How does gelation impact the mechanical properties of polymer networks? Insights from polymer mechanochemistry

Polymer networks that sustain large reversible deformations are widespread in engineering, biomedical, and electronic applications. At high temperatures or solvent concentrations, these materials are excessively brittle due to negligible energy dissipation in the vicinity of cracks. Recently, this issue was resolved by Gong and co-workers by embedding a stiff, and pre-stretched polymer filler network within a soft and extensible polymer matrix network. Yet how the molecular architecture of these filler and matrix networks ultimately dictates the macroscopic fracture toughness remains unknown.

Here, I will discuss the use of chain transfer agents and catalysts to control the concentration of chain ends during gelation, the percolation threshold, the static heterogeneities, and the small- and large-strain mechanical properties of polymer networks.
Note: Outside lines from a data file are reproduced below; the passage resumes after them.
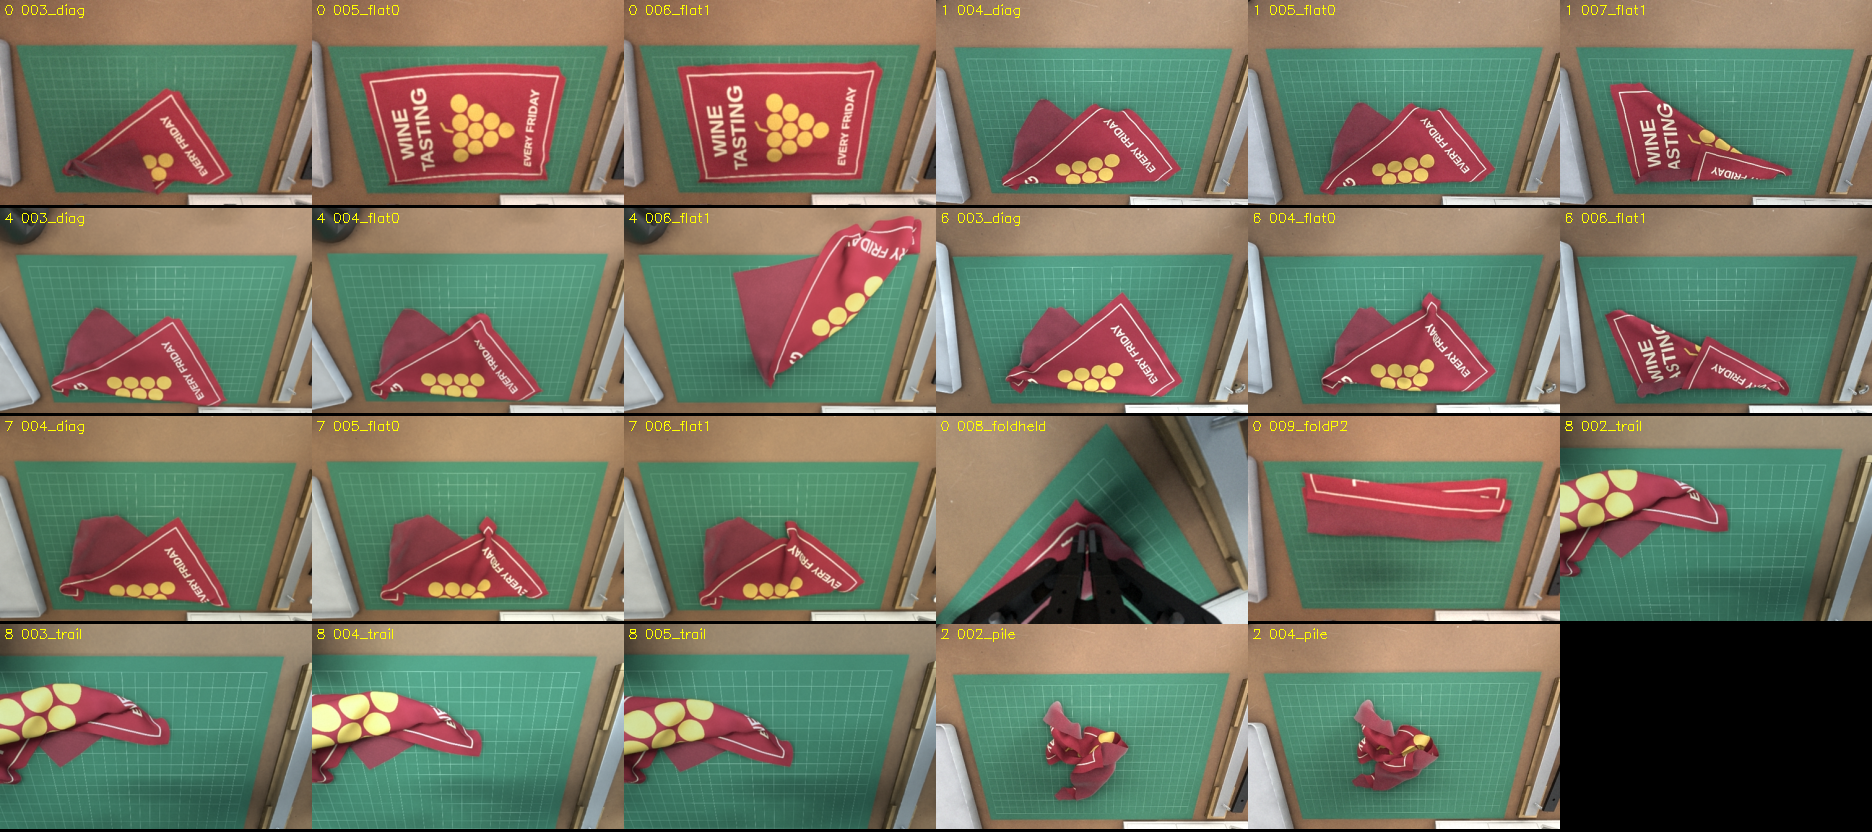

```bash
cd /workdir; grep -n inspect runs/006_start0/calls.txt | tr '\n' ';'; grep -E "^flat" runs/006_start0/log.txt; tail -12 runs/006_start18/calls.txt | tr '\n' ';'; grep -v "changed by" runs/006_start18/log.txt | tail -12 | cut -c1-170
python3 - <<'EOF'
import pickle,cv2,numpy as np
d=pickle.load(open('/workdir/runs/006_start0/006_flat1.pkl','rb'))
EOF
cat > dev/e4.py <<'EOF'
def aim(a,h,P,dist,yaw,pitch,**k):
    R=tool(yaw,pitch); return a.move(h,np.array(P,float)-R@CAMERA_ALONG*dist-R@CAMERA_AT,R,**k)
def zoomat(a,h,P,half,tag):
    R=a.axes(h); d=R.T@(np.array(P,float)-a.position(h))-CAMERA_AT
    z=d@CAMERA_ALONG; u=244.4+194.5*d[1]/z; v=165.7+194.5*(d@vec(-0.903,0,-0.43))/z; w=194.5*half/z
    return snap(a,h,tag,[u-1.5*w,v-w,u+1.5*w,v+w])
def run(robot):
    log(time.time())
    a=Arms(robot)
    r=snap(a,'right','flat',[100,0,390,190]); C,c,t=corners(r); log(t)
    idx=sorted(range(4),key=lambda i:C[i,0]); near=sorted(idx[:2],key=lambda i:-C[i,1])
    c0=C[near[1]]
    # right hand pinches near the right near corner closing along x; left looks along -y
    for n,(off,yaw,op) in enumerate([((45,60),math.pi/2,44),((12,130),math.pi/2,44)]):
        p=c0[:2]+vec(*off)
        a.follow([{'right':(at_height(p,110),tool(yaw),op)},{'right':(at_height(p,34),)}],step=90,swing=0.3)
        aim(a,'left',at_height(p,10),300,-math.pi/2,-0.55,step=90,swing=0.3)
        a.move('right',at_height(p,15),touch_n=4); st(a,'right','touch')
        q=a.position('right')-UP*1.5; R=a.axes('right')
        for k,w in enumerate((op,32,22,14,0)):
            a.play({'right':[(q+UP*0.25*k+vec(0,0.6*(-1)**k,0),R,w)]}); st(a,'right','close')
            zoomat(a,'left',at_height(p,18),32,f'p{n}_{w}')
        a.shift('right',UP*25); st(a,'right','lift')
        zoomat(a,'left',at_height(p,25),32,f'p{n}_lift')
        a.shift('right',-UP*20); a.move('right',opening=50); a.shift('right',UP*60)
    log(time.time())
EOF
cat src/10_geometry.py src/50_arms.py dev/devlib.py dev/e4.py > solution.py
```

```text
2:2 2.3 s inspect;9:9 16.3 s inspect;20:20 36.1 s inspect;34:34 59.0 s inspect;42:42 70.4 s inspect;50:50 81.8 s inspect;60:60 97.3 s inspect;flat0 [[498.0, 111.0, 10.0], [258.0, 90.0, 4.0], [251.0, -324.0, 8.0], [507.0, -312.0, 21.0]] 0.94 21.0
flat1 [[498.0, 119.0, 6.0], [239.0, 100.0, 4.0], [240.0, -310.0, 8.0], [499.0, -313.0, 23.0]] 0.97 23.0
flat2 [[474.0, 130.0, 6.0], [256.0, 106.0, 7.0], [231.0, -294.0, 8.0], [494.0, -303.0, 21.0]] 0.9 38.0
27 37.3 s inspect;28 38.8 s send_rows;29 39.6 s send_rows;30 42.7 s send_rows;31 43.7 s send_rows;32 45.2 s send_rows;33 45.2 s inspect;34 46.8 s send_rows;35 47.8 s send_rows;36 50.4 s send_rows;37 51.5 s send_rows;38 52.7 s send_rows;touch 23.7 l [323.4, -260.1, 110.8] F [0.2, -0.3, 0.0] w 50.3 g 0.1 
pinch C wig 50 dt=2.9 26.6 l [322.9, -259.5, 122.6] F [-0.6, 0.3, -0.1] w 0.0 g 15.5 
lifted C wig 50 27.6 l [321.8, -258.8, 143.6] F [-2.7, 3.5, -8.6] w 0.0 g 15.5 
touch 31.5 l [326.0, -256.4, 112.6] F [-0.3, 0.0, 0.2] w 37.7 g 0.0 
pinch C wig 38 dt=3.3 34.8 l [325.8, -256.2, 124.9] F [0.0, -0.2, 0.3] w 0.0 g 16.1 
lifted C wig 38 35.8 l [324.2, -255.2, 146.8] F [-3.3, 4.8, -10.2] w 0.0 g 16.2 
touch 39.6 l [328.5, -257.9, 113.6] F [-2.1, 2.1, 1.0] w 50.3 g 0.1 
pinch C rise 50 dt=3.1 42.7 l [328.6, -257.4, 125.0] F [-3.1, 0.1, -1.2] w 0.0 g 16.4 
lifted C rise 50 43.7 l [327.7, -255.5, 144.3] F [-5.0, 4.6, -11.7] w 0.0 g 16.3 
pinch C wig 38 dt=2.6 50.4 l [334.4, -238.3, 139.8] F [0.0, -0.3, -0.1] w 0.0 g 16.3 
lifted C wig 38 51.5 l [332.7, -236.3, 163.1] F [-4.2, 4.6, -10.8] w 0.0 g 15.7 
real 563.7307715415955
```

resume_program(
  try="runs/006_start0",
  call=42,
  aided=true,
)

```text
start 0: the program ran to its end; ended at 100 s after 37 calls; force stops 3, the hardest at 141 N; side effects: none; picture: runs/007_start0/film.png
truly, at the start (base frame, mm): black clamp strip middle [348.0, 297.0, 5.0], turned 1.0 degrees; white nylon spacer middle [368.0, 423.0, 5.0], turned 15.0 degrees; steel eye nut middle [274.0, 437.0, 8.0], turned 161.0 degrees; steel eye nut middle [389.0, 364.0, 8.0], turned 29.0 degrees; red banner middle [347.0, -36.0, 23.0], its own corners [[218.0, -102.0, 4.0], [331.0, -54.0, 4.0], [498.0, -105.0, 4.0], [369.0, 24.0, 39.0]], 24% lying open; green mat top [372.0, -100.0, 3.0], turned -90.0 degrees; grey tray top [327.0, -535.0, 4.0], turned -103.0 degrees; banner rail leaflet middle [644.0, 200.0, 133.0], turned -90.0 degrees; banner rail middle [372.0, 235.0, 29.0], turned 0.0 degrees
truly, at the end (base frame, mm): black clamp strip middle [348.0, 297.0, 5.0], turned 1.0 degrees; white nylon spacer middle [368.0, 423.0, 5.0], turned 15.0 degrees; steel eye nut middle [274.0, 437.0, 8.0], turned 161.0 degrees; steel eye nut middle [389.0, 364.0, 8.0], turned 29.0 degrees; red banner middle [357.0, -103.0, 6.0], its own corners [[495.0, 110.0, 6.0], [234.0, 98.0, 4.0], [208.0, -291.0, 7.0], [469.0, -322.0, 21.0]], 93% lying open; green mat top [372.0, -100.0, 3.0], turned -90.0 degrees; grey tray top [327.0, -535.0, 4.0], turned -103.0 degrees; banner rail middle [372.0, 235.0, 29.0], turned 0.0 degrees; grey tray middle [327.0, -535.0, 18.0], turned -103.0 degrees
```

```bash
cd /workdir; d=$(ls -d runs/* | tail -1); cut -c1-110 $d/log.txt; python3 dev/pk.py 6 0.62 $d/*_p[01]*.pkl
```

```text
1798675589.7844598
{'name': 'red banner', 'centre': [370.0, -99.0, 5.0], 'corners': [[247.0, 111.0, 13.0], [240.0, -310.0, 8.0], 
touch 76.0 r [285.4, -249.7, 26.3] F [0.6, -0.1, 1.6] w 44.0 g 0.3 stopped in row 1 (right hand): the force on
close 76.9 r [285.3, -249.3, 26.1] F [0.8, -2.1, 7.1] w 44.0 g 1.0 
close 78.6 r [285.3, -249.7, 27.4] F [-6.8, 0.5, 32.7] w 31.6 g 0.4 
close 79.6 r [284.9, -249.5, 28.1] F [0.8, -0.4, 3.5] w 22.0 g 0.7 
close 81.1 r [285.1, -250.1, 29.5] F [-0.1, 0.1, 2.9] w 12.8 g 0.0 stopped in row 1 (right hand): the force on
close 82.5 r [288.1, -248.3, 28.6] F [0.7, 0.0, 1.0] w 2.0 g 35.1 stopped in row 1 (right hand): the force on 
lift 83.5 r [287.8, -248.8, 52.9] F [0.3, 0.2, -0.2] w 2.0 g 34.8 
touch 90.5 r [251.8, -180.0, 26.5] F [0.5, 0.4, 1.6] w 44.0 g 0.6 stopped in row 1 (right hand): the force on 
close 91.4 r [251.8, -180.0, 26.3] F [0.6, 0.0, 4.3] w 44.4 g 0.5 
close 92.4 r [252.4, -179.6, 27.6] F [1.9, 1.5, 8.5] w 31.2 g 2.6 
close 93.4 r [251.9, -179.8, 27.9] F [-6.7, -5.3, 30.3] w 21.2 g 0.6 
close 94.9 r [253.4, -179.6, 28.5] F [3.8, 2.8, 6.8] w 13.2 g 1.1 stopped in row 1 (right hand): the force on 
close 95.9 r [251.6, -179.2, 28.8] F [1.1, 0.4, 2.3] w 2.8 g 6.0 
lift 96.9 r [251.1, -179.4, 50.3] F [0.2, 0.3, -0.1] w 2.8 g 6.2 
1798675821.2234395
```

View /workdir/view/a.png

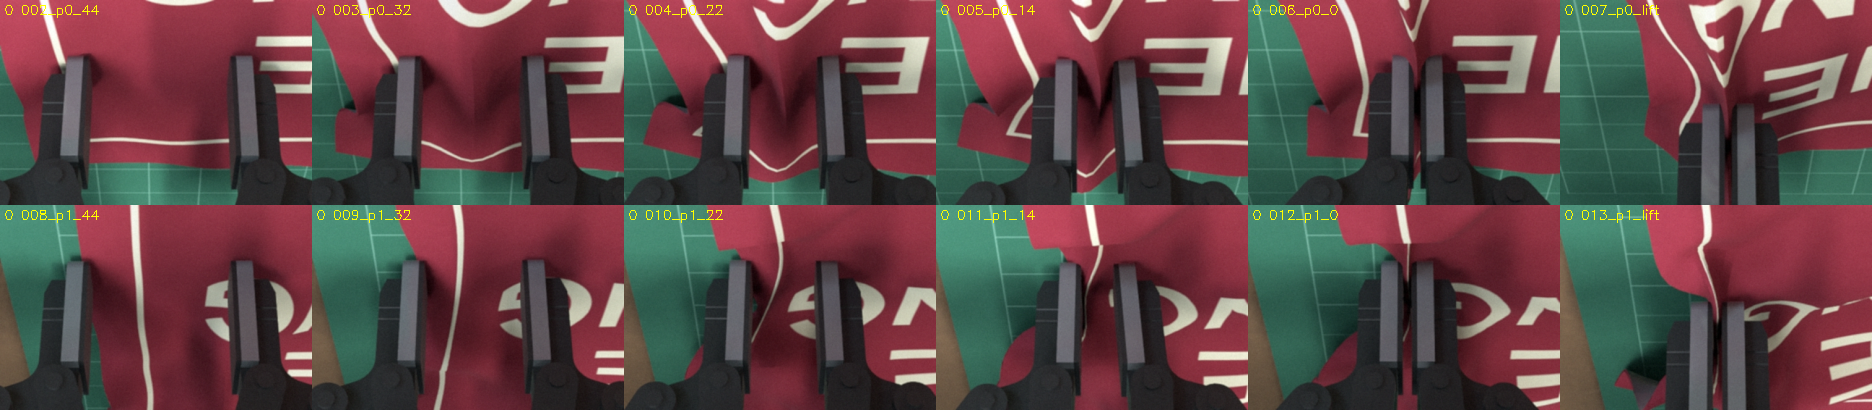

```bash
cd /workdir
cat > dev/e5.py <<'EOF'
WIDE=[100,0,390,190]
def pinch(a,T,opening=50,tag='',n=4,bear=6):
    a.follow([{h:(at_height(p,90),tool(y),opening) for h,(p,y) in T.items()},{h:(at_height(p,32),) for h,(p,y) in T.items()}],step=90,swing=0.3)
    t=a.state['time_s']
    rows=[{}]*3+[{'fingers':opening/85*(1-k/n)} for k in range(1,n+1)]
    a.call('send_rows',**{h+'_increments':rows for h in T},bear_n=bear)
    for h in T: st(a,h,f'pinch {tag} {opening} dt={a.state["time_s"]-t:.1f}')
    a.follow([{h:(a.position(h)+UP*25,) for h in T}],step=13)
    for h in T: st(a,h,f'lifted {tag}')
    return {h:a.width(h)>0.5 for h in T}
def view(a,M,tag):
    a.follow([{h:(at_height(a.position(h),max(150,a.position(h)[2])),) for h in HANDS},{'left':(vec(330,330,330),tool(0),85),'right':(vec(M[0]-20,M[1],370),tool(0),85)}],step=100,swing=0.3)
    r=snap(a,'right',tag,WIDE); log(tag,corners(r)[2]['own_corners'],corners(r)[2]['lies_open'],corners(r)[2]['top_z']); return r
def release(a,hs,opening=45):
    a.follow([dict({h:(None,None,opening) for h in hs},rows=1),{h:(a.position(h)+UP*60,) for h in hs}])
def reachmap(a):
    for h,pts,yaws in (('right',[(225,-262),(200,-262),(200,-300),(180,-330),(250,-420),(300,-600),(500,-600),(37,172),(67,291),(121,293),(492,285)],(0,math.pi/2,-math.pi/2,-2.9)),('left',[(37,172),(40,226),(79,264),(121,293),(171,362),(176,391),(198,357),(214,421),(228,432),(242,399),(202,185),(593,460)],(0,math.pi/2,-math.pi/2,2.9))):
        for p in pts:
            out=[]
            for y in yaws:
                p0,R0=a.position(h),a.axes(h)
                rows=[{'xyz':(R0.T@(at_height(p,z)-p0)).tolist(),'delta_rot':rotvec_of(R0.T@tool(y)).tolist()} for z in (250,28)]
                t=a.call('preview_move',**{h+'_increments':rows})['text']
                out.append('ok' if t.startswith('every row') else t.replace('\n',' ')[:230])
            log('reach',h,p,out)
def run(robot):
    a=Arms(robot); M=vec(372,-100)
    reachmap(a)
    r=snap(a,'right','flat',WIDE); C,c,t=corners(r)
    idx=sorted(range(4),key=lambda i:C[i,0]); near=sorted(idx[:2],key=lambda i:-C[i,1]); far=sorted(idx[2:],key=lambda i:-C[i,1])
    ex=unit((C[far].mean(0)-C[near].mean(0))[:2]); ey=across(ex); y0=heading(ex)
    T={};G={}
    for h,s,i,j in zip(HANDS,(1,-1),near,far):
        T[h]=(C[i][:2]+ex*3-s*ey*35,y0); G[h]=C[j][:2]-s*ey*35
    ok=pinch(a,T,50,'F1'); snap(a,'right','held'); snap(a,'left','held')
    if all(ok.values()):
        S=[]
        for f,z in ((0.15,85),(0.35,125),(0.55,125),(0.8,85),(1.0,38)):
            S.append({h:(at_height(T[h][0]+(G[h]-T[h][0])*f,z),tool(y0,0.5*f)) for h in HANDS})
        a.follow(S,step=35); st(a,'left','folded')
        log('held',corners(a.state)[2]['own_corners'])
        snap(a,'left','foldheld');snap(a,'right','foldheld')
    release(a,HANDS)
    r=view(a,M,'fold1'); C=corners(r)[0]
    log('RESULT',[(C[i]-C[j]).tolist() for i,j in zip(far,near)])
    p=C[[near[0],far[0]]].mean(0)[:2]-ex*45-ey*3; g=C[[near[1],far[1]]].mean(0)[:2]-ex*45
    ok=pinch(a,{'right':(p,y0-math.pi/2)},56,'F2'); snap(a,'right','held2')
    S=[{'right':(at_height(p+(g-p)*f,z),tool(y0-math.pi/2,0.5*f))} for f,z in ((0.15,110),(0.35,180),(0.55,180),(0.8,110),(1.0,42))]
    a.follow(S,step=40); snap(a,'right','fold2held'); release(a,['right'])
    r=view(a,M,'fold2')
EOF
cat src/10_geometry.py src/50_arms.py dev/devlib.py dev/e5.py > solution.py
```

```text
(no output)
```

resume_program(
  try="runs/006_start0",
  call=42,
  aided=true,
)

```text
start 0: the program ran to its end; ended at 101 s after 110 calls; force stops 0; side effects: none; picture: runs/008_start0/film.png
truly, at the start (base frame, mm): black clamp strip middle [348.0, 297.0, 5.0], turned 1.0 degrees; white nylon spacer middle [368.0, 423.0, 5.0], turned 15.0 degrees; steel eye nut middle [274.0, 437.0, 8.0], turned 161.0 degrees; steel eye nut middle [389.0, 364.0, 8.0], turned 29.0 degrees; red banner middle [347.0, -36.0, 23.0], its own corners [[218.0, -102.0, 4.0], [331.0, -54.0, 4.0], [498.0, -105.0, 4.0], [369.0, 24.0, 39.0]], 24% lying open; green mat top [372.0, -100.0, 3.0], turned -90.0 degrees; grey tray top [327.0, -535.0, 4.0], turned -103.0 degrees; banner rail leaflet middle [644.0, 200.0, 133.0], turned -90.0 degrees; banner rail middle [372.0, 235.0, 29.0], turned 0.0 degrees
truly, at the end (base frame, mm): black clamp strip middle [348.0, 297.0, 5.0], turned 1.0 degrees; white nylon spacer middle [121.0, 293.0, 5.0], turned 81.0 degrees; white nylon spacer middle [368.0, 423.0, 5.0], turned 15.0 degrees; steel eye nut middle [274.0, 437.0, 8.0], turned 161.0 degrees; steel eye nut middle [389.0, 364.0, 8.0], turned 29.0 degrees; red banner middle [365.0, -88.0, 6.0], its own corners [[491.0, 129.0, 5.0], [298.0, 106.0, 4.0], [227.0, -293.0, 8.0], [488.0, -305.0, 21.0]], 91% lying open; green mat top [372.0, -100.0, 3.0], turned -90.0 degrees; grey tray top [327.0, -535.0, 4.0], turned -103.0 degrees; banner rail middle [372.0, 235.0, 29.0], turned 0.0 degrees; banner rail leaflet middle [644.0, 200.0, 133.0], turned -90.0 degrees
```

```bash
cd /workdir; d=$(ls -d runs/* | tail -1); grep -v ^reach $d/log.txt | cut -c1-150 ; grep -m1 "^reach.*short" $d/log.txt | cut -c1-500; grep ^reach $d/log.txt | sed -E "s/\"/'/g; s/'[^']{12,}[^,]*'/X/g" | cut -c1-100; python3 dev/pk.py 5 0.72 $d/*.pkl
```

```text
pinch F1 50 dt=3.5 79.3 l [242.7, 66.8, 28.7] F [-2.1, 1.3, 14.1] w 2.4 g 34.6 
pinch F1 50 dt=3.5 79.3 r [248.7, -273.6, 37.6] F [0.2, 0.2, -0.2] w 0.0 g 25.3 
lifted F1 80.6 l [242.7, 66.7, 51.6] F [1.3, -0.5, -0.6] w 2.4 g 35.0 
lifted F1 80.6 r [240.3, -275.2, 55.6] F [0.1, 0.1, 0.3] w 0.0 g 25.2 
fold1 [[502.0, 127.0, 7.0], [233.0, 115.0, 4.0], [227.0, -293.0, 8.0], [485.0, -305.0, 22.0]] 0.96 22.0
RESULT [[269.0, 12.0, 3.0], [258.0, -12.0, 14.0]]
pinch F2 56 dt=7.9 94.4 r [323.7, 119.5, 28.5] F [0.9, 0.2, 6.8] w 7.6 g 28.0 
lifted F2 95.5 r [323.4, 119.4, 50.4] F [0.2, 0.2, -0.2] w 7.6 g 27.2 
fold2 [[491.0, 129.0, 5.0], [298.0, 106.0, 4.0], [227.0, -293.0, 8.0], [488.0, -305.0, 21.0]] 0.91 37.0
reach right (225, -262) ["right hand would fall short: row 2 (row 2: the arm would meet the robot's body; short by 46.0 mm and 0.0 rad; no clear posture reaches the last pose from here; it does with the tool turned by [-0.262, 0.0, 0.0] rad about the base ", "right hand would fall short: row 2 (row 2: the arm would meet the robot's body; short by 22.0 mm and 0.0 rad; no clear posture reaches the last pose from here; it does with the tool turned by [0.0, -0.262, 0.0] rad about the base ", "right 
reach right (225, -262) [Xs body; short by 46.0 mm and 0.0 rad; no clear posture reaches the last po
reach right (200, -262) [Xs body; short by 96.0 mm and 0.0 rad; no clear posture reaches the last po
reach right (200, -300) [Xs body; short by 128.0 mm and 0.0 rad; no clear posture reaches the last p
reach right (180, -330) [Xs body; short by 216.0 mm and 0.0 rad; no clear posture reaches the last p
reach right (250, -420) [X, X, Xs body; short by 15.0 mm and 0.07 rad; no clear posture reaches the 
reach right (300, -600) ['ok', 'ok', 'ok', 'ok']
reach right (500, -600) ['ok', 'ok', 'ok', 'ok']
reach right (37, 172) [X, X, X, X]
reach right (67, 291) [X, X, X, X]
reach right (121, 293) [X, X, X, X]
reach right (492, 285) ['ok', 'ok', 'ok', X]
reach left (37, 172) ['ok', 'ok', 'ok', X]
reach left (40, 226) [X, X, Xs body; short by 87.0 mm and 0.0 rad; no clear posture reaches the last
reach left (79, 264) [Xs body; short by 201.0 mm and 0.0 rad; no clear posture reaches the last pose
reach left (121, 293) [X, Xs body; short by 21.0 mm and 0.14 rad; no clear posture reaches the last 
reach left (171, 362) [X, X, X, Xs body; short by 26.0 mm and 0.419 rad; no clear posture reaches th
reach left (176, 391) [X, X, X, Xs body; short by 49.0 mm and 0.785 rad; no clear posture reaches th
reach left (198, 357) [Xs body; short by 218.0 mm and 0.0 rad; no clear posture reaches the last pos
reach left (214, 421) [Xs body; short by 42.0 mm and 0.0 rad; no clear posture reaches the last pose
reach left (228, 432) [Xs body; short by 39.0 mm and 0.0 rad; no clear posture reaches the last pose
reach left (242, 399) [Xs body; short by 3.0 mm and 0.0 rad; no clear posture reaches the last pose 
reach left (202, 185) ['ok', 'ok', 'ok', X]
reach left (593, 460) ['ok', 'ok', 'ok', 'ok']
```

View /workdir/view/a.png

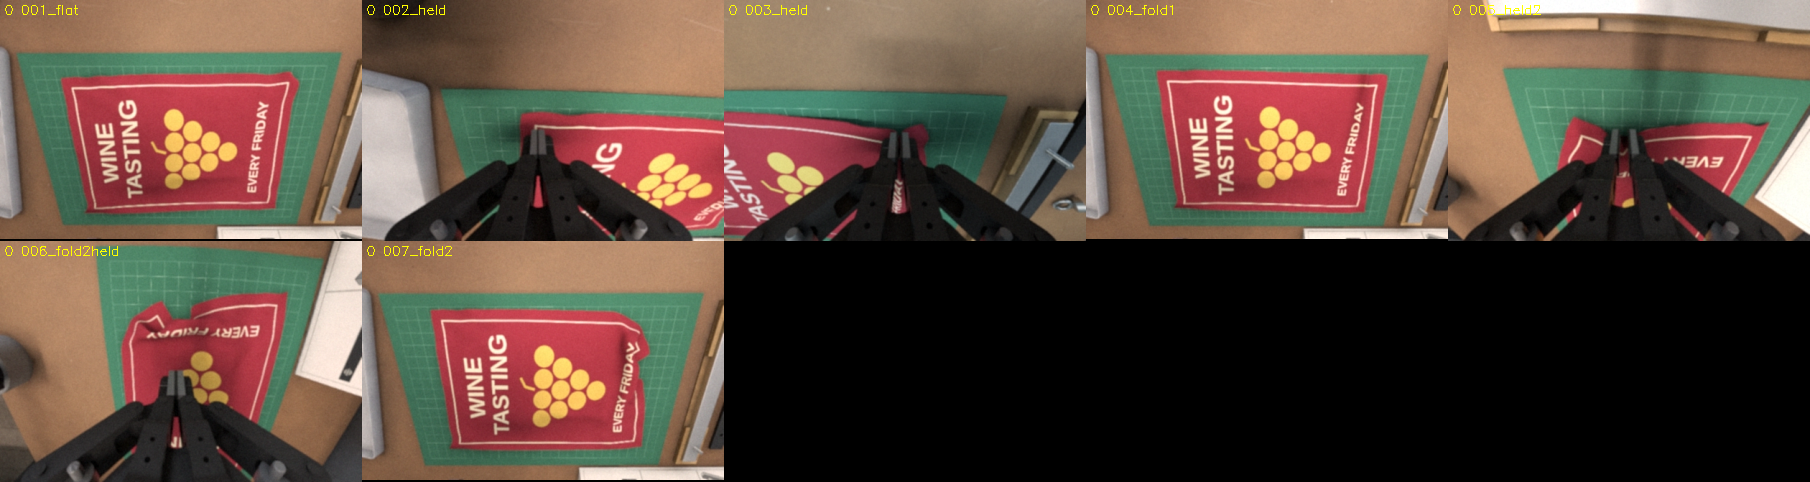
I will consider three (3) networks with similar densities of elastically active chains and evaluate their architecture and mechanical properties through confocal microscopy, tensile tests, and mechanochemistry. I will show that delayed percolation of polymer networks results in nucleation of static inhomogeneities near the gel point, and lower chain extensibilities and delocalized stresses ahead of the crack front. Finally, I will provide rationale for controlling gelation to design networks with an optimal combination of reversible elasticity and fracture toughness at high temperatures and solvent concentrations.